El-Haggar Sahar M, Hegazy Sahar K, M Abd-Elsalam Sherief, Bahaa Mostafa M
Clinical Pharmacy Department, Faculty of Pharmacy, Tanta University, El-Gharbia Government, Tanta, Egypt.
Tropical Medicine and Infectious Diseases Department, Faculty of Medicine, Tanta University, Tanta, Egypt.
J Clin Pharm Ther. 2022 Mar;47(3):306-312. doi: 10.1111/jcpt.13556. Epub 2021 Nov 2.
There is clear evidence for an association between irritable bowel syndrome (IBS) and visceral hypersensitivity. This clinical study aimed to assess the adjunct role of ethosuximide, an antiepileptic drug with T-type calcium channel blocking activity, in the relieving of IBS-related abdominal pain.
This is a prospective, 3-month, randomized and controlled study of parallel groups. Fifty outpatients who met the inclusion criteria participated in the trial. Patients were allocated randomly: 25 received mebeverine 135 mg three times daily (t.i.d), whereas the other 25 received mebeverine 135 mg t.i.d and ethosuximide 500 mg t.i.d. At baseline and 12 weeks after starting the drug, patients were evaluated by a gastroenterologist. Serum tumour necrosis factor-alpha (TNF-alpha), interleukin-6 (IL-6), interleukin-8 (IL-8), faecal myeloperoxidase and faecal neutrophile gelatinase-associated lipocalin (NGAL) levels were tested before and after treatment. The Numeric Pain Rating Scale (NRS) was assessed before and after three months of therapy.

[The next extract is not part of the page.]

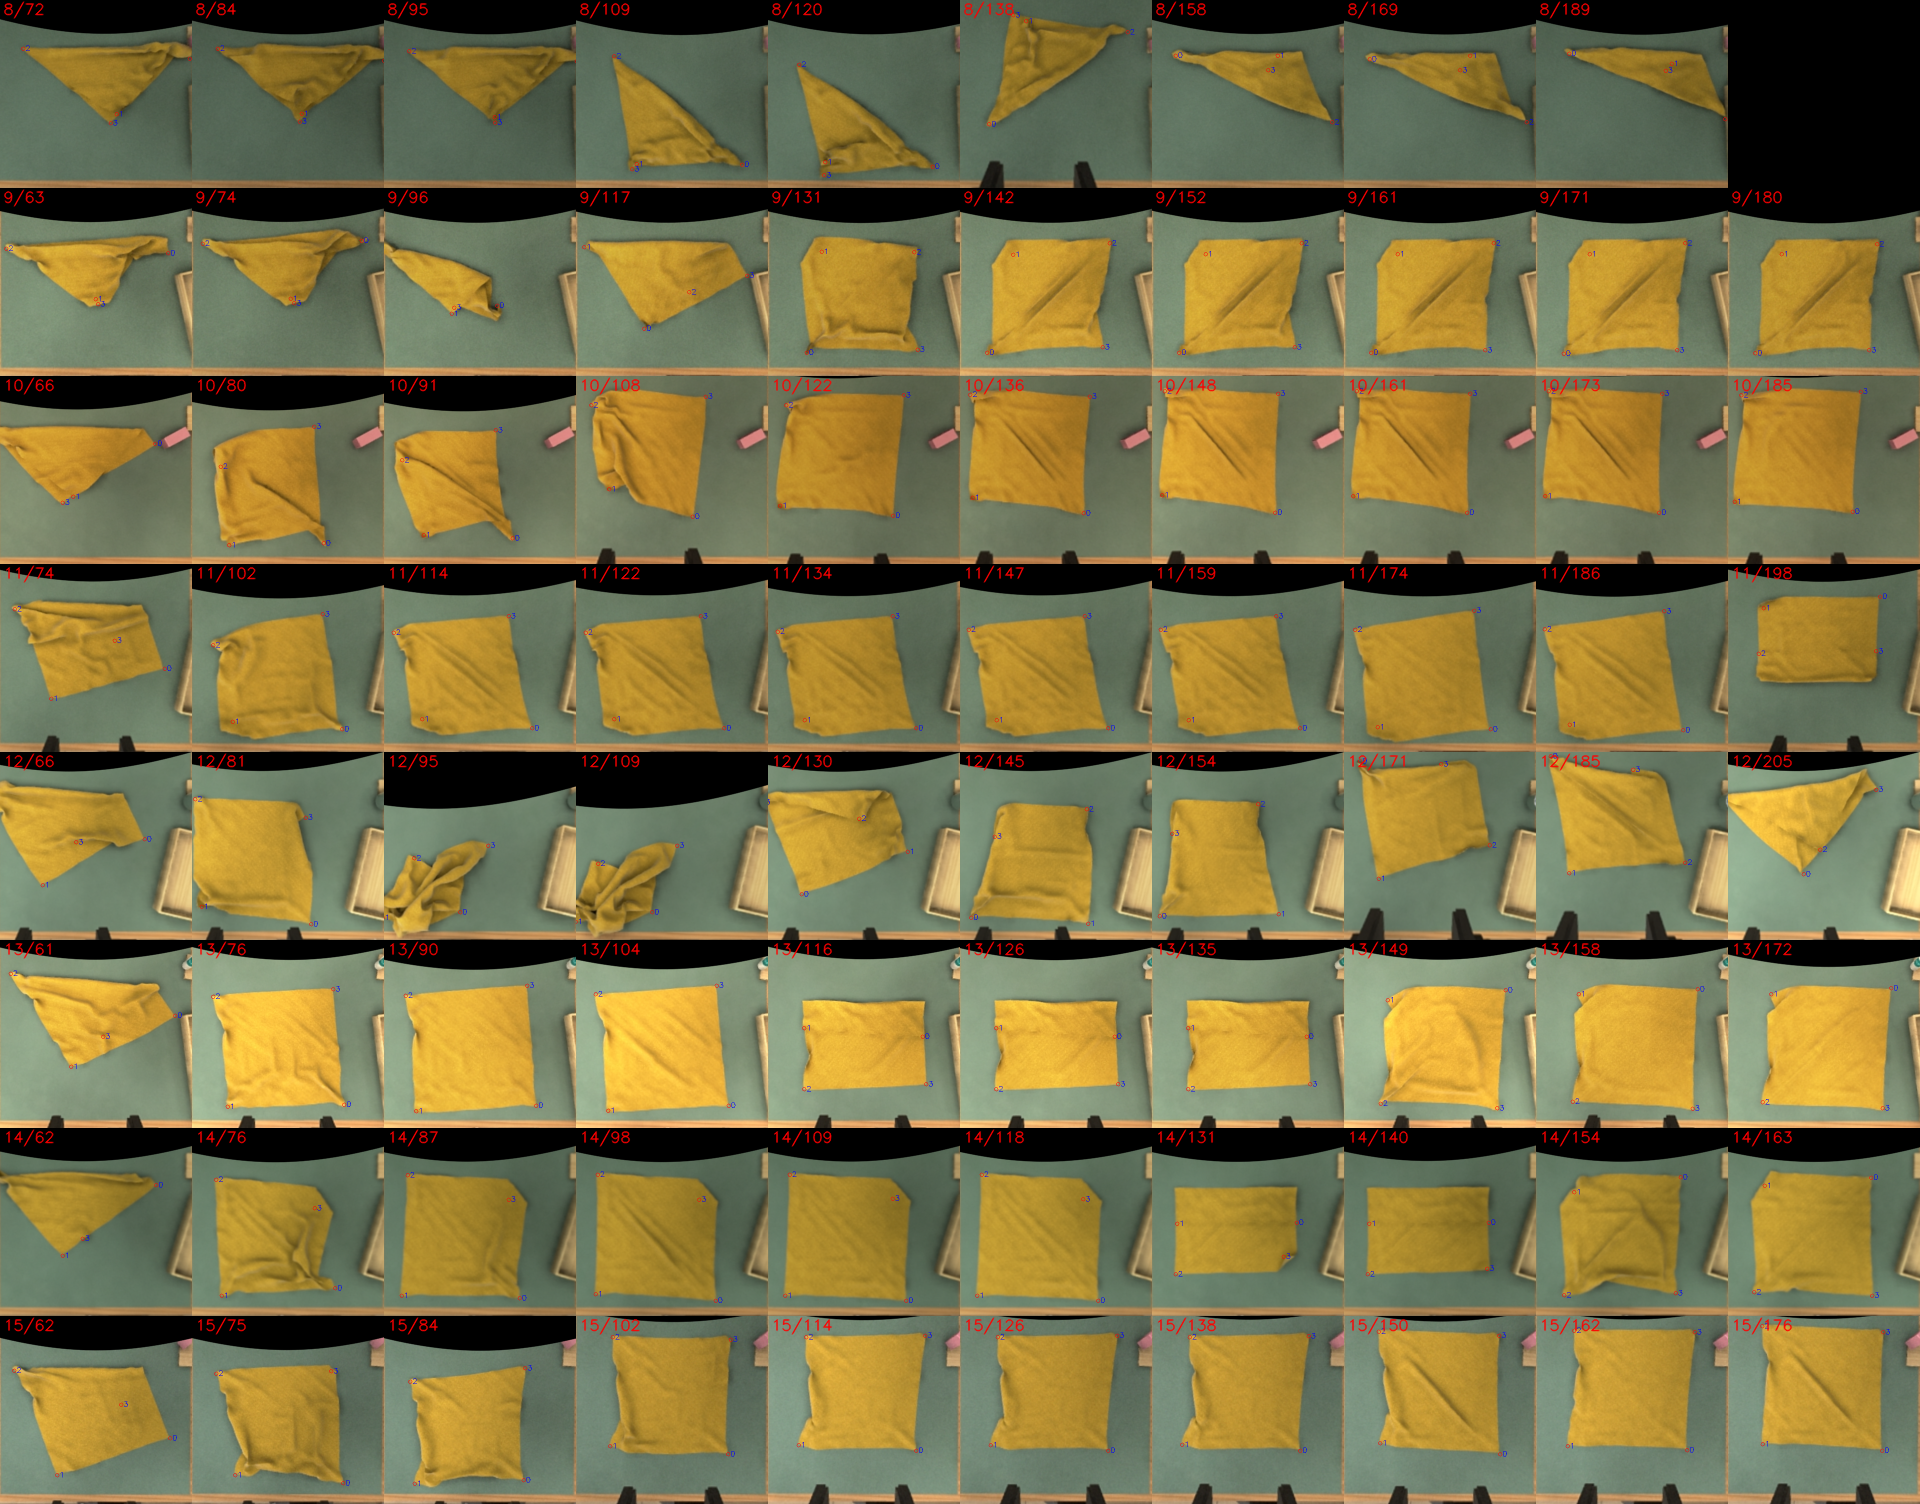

After 12 weeks, the ethosuximide group showed a statistically and significantly greater reduction in the serum levels of TNF-α, IL-6, IL-8, faecal myeloperoxidase and faecal NGAL in comparison with the control group after the treatment. Moreover, the ethosuximide group showed a statistically significant decrease in NRS compared with the mebeverine group.
Ethosuximide could be a promising adjunct to antispasmodics in the treatment of IBS patients. Trial registration identifier: NCT04217733.
有明确证据表明肠易激综合征(IBS)与内脏高敏感性之间存在关联。本临床研究旨在评估具有T型钙通道阻滞活性的抗癫痫药物乙琥胺在缓解IBS相关腹痛中的辅助作用。
这是一项为期3个月的前瞻性平行组随机对照研究。50名符合纳入标准的门诊患者参与了试验。患者被随机分配:25名患者每日三次服用135毫克美贝维林,而另外25名患者每日三次服用135毫克美贝维林及每日三次服用500毫克乙琥胺。在基线期及开始用药12周后,由胃肠病学家对患者进行评估。在治疗前后检测血清肿瘤坏死因子-α(TNF-α)、白细胞介素-6(IL-6)、白细胞介素-8(IL-8)、粪便髓过氧化物酶和粪便中性粒细胞明胶酶相关脂质运载蛋白(NGAL)水平。在治疗三个月前后评估数字疼痛评分量表(NRS)。
治疗12周后,与对照组相比,乙琥胺组治疗后血清TNF-α、IL-6、IL-8、粪便髓过氧化物酶和粪便NGAL水平在统计学上有显著降低。此外,与美贝维林组相比,乙琥胺组NRS有统计学显著下降。
乙琥胺可能是治疗IBS患者时抗痉挛药物的一种有前景的辅助药物。试验注册标识符:NCT04217733。